The antitrust lawsuit, filed in California federal court, alleges the deal would harm competition for film distribution and the licensing of cable TV channels. California and 11 other states with Democratic attorneys general joined the challenge, creating the largest legal hurdle to the deal after the Trump administration cleared the transaction without conditions in June.
“After this merger, for every dollar generated by wide-release theatrical films and basic cable channels in this country, the combined company will pocket more than a quarter,” the states alleged in the complaint. “This merger, in short, would create a media behemoth.”
Much of Wall Street’s attention this week will be on profit reports from companies saying how much they earned during the spring. On Tuesday alone, Bank of America, Citigroup, JPMorgan Chase, Goldman Sachs and Wells Fargo are all releasing their latest quarterly results.
Analysts are forecasting that companies in the S&P 500 index will deliver overall growth of 23.6 per cent from a year earlier, according to FactSet.
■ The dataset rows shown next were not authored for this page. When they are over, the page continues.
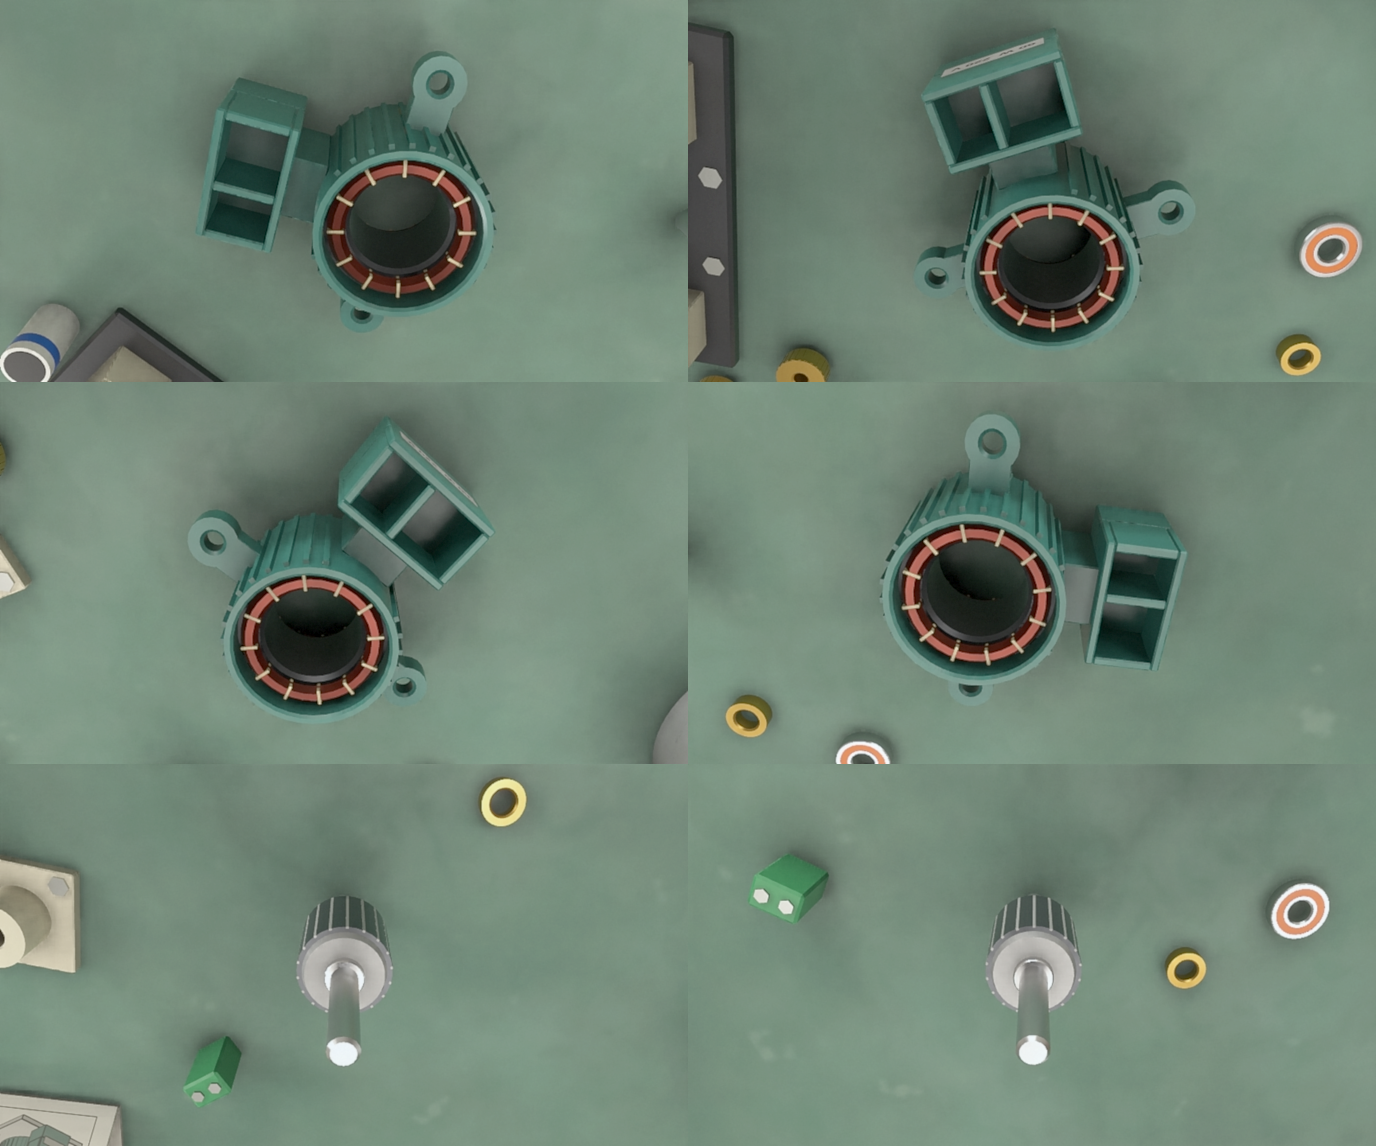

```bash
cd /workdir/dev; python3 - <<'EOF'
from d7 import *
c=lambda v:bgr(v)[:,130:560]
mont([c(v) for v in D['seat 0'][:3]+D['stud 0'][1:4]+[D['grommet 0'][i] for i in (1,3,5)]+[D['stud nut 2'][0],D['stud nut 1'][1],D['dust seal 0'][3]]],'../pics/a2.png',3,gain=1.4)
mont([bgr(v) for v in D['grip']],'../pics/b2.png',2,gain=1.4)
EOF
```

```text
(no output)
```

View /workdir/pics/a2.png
If they’re right, it would be the second straight quarter of growth better than 20 per cent.
Companies across industries will need to deliver strong growth to justify the big moves their stock prices have made. Indexes are near records despite their sharp recent swings due to worries around AI stocks.
Companies usually turn in results that top analysts’ expectations, including in 37 of the past 40 quarters, according to FactSet. If S&P 500 companies do so again by the usual margin, earnings growth for the latest quarter could end up being the best since 2021.
In the bond market, Treasury yields rose with the price of oil. The yield on the 10-year Treasury climbed to 4.62 per cent from 4.56 per cent late Friday and from just 3.97 per cent before the war with Iran began.
Yields have risen worldwide on worries about expensive oil and high inflation, which could push the Federal Reserve and other central banks to raise interest rates. Higher rates can keep a lid on inflation, but they also slow the economy and hurt prices for all kinds of investments.
In stock markets abroad, indexes moved modestly in Europe.
In Asia, the swings were sharper, beyond South Korea’s plunge. Stocks fell 2.1 per cent in Shanghai, and Japan’s Nikkei 225 dropped 1.9 per cent.